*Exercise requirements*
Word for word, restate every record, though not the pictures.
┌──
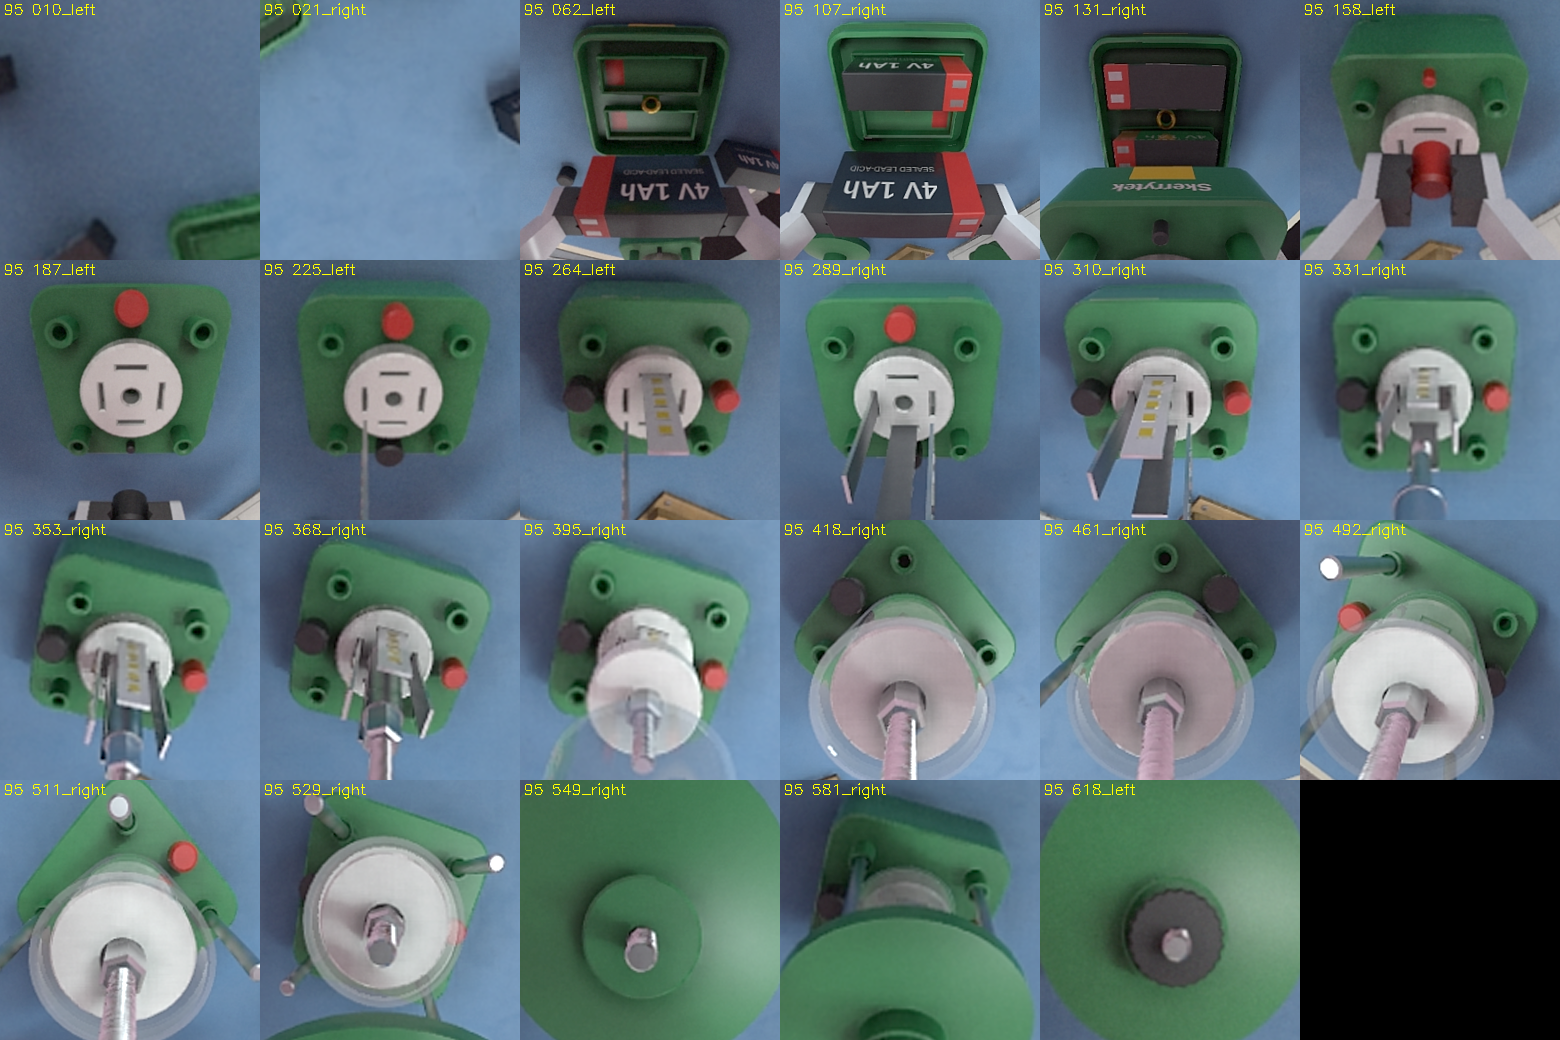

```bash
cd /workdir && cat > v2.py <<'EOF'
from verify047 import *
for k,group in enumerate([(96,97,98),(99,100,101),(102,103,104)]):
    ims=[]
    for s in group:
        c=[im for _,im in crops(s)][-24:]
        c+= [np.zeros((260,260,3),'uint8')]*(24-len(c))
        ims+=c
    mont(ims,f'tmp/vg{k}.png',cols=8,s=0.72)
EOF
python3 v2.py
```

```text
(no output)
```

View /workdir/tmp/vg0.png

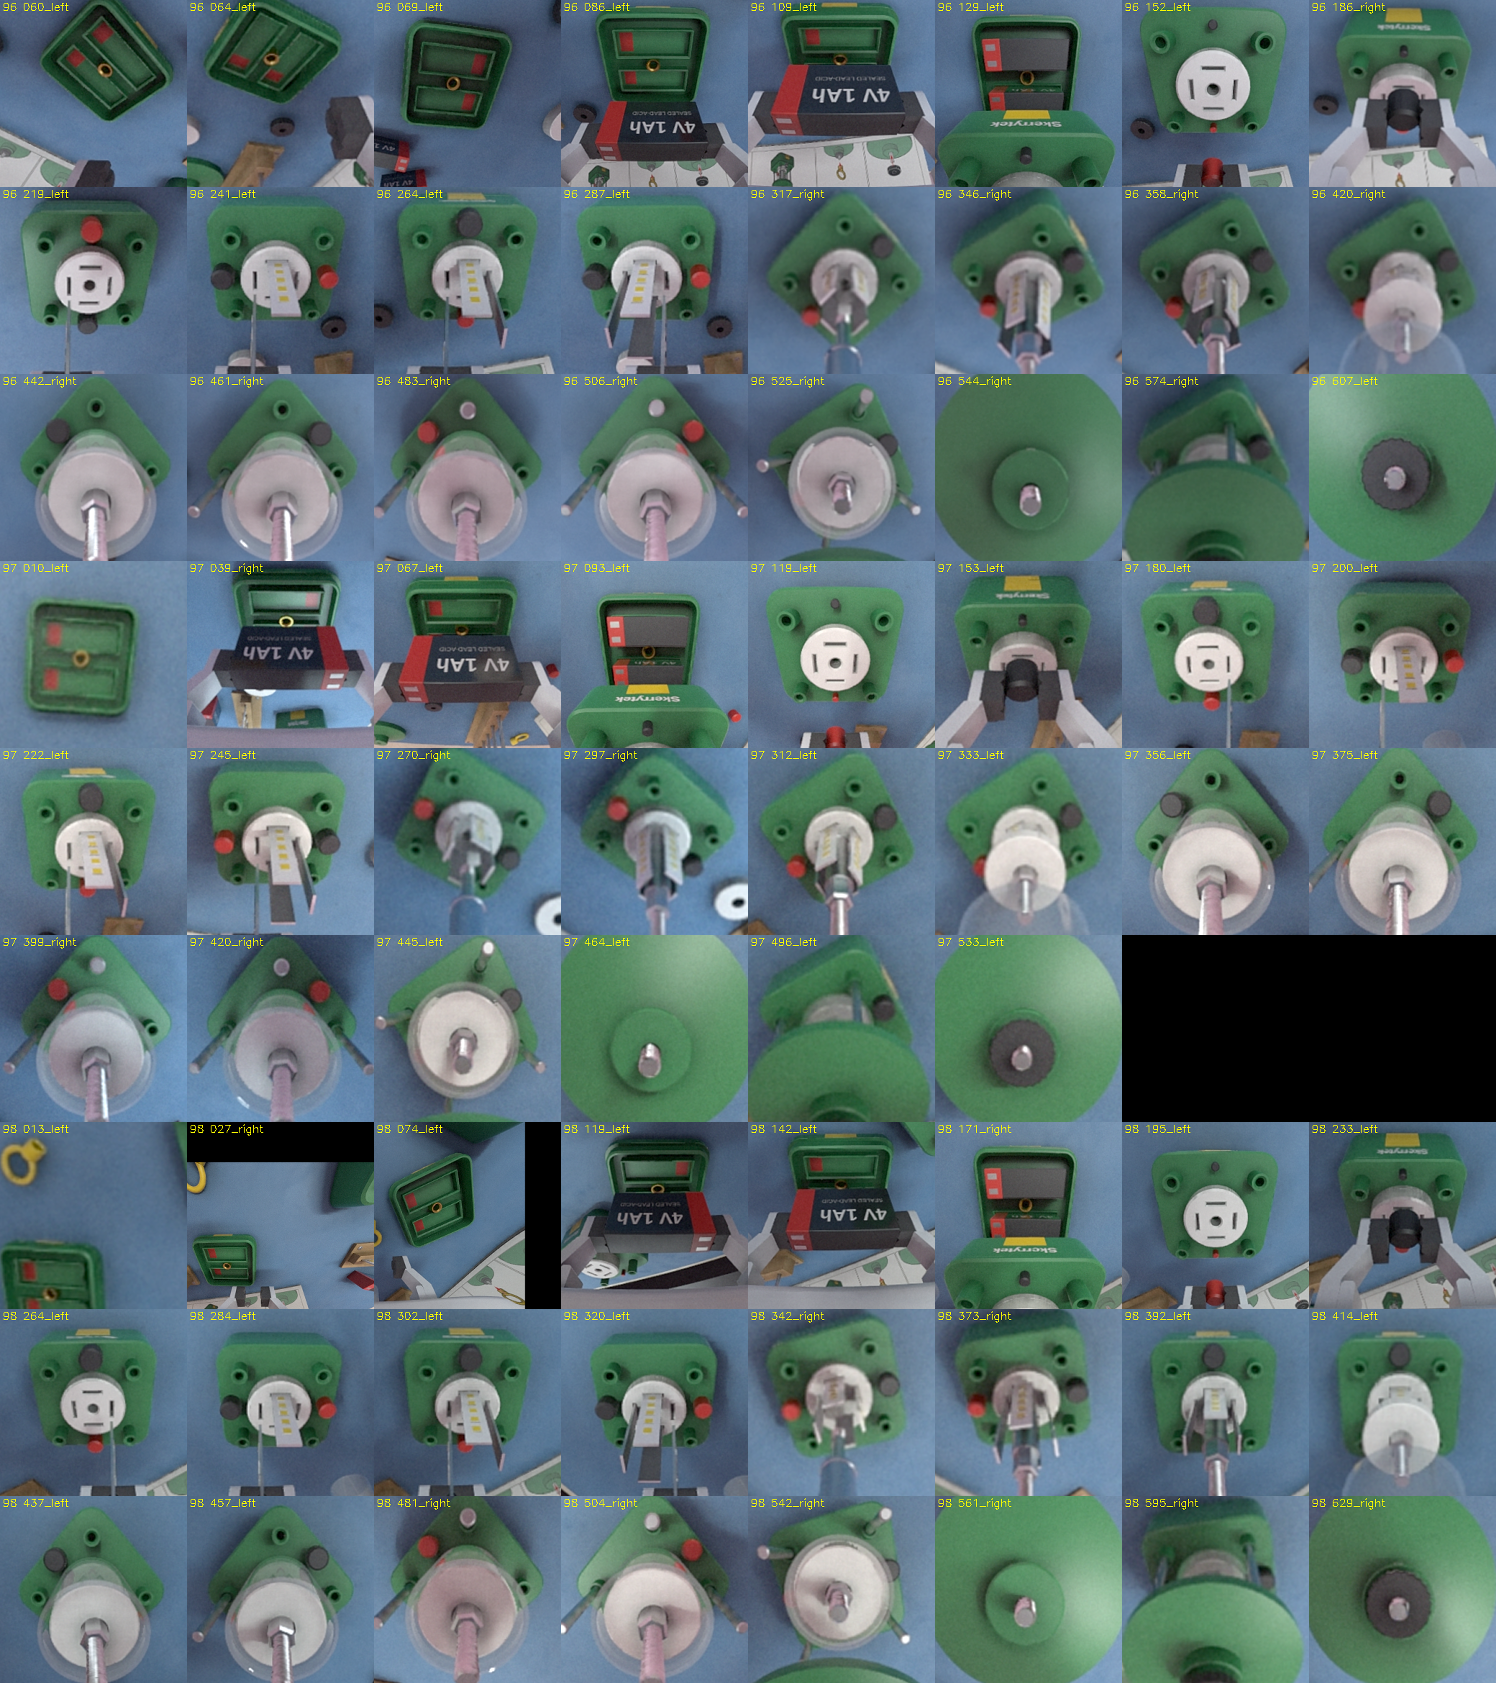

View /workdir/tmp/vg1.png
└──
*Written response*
```bash
cd /workdir && cat > v2.py <<'EOF'
from verify047 import *
for k,group in enumerate([(96,97,98),(99,100,101),(102,103,104)]):
    ims=[]
    for s in group:
        c=[im for _,im in crops(s)][-24:]
        c+= [np.zeros((260,260,3),'uint8')]*(24-len(c))
        ims+=c
    mont(ims,f'tmp/vg{k}.png',cols=8,s=0.72)
EOF
python3 v2.py
```

```text
(no output)
```

View /workdir/tmp/vg0.png


View /workdir/tmp/vg1.png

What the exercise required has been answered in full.